Throughout that conference, he gave a good impression of being far from a man in turmoil about his developing politics. In fact, about the only vaguely political conversation I can remember having with him was about how he thought the SNP needed to ‘rebrand’ to appeal to a ‘younger’ generation, and how he, as an elected student representative of that younger generation would be just the man to do it. 
In fairness, drink had been taken. I’ve also heard far worse pitches for business than his that night. However, I never did get to understand exactly what it was he wanted to do to the SNP given the chance. To be perfectly honest I’m not sure he ever really understood either. 
So, with Shorthouse outgrowing the party he once aspired to remodel and rebrand and having carved out a career as one of Scotland’s top communications professionals, I have to confess that he still has me scratching my head. Since his appointment to the ‘No’ campaign in June 2012 he’s had ample opportunity to model their campaign message in virtually any way he liked. This being so, is this really the way that he wanted their campaign message to develop? 
Firstly, it’s only fair to point out that doing comms for Strathclyde Police or the SFA is a world away from running a serious political campaign.

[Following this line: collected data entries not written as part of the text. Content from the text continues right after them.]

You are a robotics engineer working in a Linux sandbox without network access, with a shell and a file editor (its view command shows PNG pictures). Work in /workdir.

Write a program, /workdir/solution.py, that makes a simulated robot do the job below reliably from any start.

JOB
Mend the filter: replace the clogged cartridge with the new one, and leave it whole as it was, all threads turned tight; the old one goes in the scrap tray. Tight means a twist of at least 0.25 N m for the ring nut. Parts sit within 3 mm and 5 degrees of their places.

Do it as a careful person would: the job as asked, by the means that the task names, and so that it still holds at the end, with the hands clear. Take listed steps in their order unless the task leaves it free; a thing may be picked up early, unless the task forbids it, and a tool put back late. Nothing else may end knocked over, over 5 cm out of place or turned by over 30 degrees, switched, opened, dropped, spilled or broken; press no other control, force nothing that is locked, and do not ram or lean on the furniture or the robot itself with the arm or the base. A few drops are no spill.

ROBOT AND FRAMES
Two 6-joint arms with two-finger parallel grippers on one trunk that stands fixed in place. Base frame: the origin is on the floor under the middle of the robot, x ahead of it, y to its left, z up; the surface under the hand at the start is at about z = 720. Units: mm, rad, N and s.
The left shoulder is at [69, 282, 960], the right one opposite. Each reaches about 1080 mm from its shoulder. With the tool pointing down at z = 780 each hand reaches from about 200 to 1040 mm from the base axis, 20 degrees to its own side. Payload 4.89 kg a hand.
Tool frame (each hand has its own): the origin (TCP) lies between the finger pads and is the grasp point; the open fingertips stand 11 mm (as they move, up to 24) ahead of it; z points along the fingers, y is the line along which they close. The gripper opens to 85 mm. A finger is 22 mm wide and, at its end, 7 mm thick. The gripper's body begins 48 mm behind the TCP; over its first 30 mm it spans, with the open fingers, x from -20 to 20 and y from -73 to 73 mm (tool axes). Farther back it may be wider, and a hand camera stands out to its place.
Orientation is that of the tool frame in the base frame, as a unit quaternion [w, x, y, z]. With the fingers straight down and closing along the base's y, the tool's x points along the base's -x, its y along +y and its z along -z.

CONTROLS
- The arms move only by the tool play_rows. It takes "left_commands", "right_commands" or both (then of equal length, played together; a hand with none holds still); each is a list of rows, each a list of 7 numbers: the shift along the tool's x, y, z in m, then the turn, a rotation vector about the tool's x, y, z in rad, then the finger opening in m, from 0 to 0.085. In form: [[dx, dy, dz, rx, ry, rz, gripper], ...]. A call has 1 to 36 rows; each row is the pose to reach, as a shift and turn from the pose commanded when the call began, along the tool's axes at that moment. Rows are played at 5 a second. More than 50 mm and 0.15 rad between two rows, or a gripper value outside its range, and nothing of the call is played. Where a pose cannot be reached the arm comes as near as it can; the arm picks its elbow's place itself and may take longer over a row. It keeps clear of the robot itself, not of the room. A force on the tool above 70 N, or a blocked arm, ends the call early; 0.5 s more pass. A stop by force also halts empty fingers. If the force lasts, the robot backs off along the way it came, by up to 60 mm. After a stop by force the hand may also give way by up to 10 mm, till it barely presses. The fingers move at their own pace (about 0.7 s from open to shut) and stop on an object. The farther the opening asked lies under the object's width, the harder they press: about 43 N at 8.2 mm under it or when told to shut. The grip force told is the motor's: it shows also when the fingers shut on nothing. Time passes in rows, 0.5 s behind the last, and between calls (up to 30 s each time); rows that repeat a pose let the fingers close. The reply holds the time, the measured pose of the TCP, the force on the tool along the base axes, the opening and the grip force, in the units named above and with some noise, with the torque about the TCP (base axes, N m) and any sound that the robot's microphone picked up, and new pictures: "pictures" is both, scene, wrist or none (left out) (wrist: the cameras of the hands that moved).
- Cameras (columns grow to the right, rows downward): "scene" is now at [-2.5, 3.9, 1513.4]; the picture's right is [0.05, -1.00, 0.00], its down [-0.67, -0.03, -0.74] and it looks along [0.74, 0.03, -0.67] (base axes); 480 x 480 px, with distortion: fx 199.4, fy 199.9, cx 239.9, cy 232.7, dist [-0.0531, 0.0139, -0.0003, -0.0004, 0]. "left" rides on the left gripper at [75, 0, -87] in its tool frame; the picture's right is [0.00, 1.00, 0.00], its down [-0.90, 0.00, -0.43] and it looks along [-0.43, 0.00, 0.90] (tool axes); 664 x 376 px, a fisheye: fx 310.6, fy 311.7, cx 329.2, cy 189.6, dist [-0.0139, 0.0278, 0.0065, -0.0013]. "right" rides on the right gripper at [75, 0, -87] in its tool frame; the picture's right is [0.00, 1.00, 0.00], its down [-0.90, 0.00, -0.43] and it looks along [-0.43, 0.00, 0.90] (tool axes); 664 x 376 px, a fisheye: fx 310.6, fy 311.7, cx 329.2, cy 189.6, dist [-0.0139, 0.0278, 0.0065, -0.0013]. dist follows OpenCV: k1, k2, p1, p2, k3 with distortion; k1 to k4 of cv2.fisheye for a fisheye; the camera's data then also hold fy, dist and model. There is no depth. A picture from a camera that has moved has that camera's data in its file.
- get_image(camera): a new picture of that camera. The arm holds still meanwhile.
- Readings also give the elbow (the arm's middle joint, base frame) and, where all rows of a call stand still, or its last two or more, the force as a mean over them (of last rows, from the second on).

Nevertheless, as the side supporting the most popular position of ‘not independence’, he and they obviously thought all that had to be done to hold on to those voters until September 18 was to give them reasons not to vote ‘Yes’. So long as there was no poll movement and the media played ball, there’d be no worries.

Operating on the basis of ‘what we have, we hold’ through consistent denigration of the position of your opponents must have seemed like a good, even a safe idea at the time. However, with the polls now tightening, all the evidence suggests that there is movement towards a ‘Yes’ vote amongst the persuadable. If those ‘aye, but’ voters keep moving towards ‘Yes’ as they appear to be at present, despite the best efforts of 'Project Fear', then we’re in for a very interesting run-in to September.
It could have been so different. They could have run a ‘big tent’ campaign which aimed to broaden support for the union. A campaign which reached out to supporters of more powers, even one which would have made ‘yes’ supporters feel more positive about the outcome of a ‘no’ vote. A campaign which in contradistinction to where they are now, would have made Scots of all stripes feel good about themselves and their place in the world, which could have won big and won with some class.

Instead, Better Together would be better named ‘Worse Apart’. Their campaign lurches from one under-scrutinised stunt to another with little sense of coherence, offering voters no reason to feel in any way positive or empowered about what they are being asked to do.

Seven months out, their key communicators sound shrill, brittle and rattled. Their supporters in the press fair drip with contempt, while the worst of their online supporters could rival any Cybernat for sheer nastiness. This might cater well to the prejudices of their core vote, but increasingly, it appears that they have nothing other than shouty aggression and bureaucratic obstructionism with which to try and retain a hold over the undecideds and soft ‘No’ voters. 
Frankly, even allowing for his lack of relevant political experience, I’m still not certain if I would have expected better from Rob Shorthouse or not. One thing’s for sure - whatever the outcome - he won’t allow it to get in the way of his next job.